Now, the counter to that, if you haven't heard it, is that the prosecutor was widely considered not effective and not fighting corruption.
So it seems there were good reasons that he was fired and that maybe Biden had some good reasons for him to be fired that weren't necessarily family-related.
But I don't know what they were.
So here's the thing.
Is it fair to say that there was some uncertainty, both with Trump and with all of us, about what the Bidens were doing over there?
There were, right? You and I don't exactly know why it is that Hunter Biden got paid so much, other than it looks sketchy, right?
Wouldn't you like to know?
Don't we all have a right to know?
Shouldn't we know what was going on if Biden is leading in the polls in a matchup in the general election?
It's the most, I would say, if you were to rank all the things that the president should be doing, you could make an argument that should be first.
If you want to make a rank of all the things President Trump should do, the highest priority to the lowest, I would say close to the highest would be making sure that the guy who's leading in the polls to become president of the United States doesn't have what looks like an obvious Conflict of interest with a major country that's connected to Russia.
How is that not the president's top priority, given that we don't have a war going on that's a hot war right now and the economy is chugging along?
I would say that might have been the president's top priority, even if when they look into it there's nothing there.
There might be nothing there.
But certainly looking into it, it's got to be a top priority.
All right. Then Zelensky says, I heard the prosecutor was treated very badly.
Oh, no, this was still Trump saying.
Trump said, I heard the prosecutor was treated very badly, and he was a very fair prosecutor.
I guess that's up to debate.
So good luck with everything.
And then the president says, your economy is going to get better and better, I predict.
You have a lot of assets.
It's a great country. And then he says he has many Ukrainian friends.
So there's the president.

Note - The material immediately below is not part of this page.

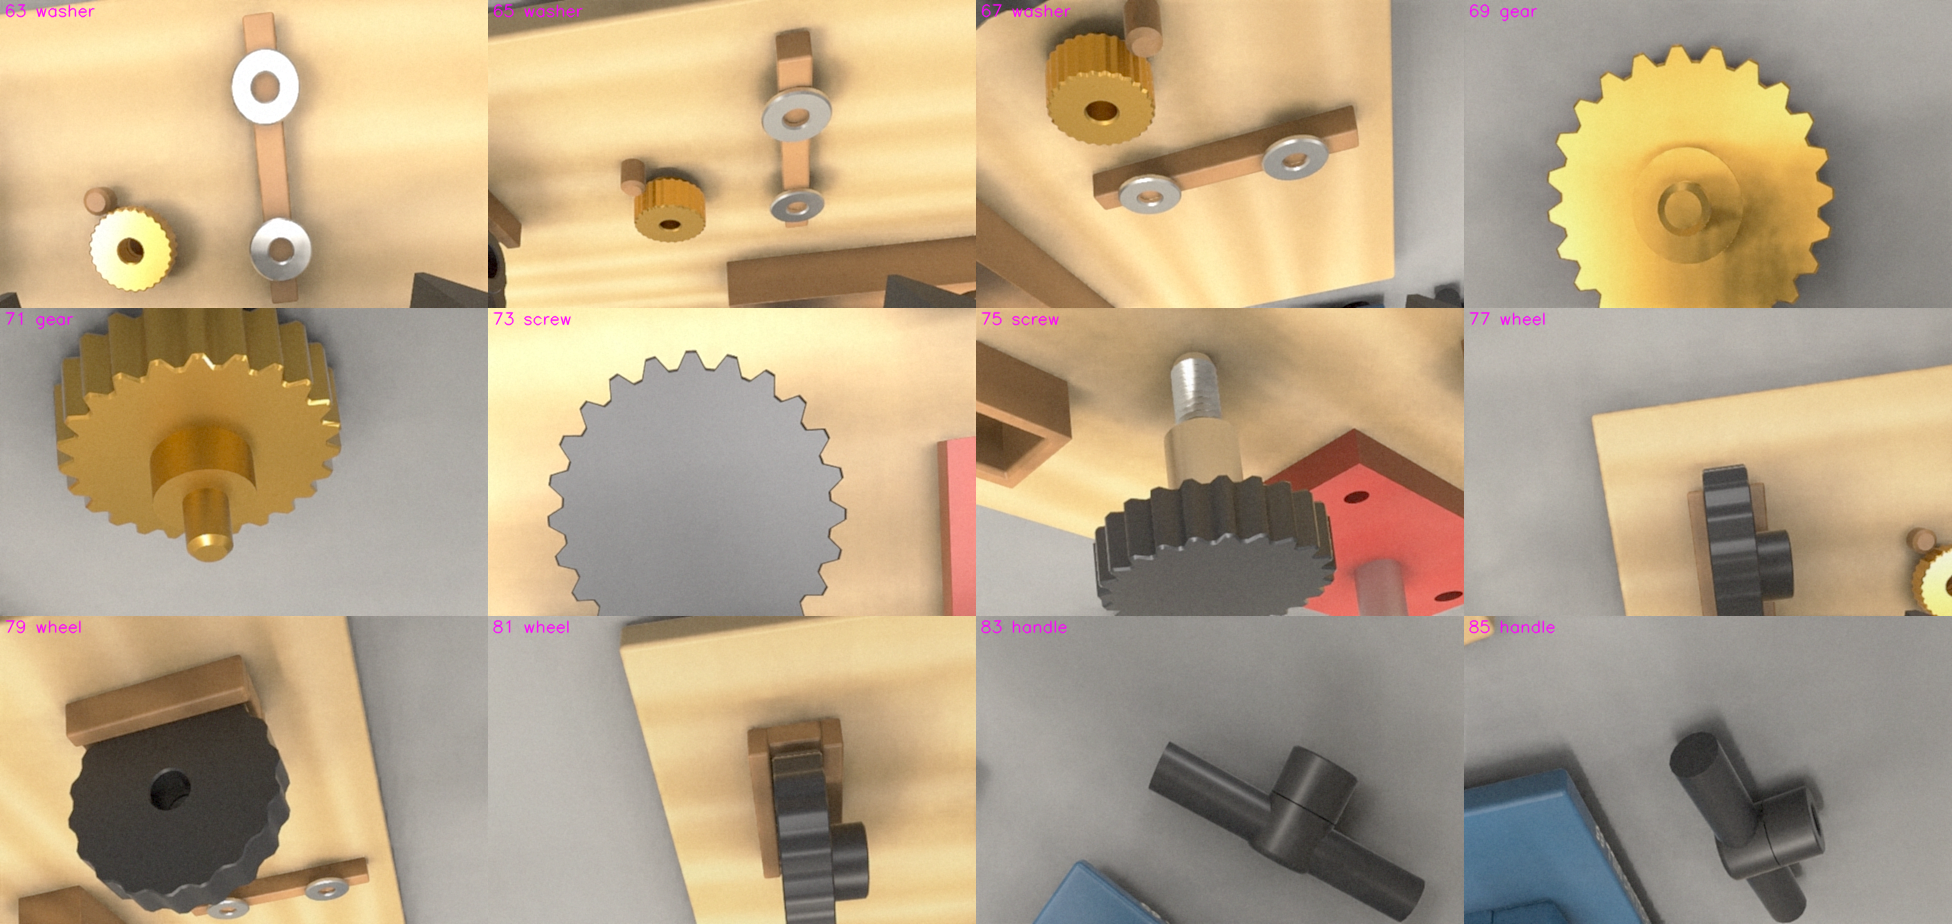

He likes to paint that picture of everything's going to be good for you.
But it's also sort of suggested that their good working with each other might be part of it, even though he doesn't state that.
It's just sort of the proximity to it that makes you think, well, there's something about this productive...
You know, working with the United States and the fact that you're a great country, something good can happen.
And then Zelensky throws in that on some trips to the United States, he stayed at Trump Tower.
I love that part.
Zelensky just like tosses that in and I stayed at Trump Tower.
What does that do?
Concept of reciprocity.
You say to yourself, that is such a trivial thing.
There is no way that the President of the United States is going to be influenced by one guy staying at his hotel.
He's a billionaire. It couldn't possibly matter.
Now, well, somebody's saying it's flattery.
I don't know. I wouldn't say that was flattery.
When he threw in that he was staying at Trump Tower, I would say that was closer to the concept of reciprocity.
I gave you something.
And here's the thing. Reciprocity doesn't require you to give the same amount.
So a salesperson will say, hey, can I send you some tickets to the show?
You know, they're worth a few hundred bucks.
And you say, yeah, I can. And then you pick that vendor over the other vendors for a multi-million dollar project.
So the concept of reciprocity does not require equal value.
I could give you a stick of gum for nothing, just, hey, would you like some gum?
And you will automatically be tuned to being friendlier to anything that I need later.
That's how reciprocity works.
So that little comment I stated at Trump Tower Good stuff.
Good stuff. Now, I don't know who's advising him, but I know he used the phrase win big, and I would be surprised if nobody on the Ukraine team read win bigly.
Just saying. So, I've got to run.
I've got somebody coming. Keep an eye out for Zelensky on the world stage.
Here's my prediction. Zelensky is going to be bigger than Ukraine.
Zelensky is going to be bigger than Ukraine because of skill.
That's my prediction. So that's all for today.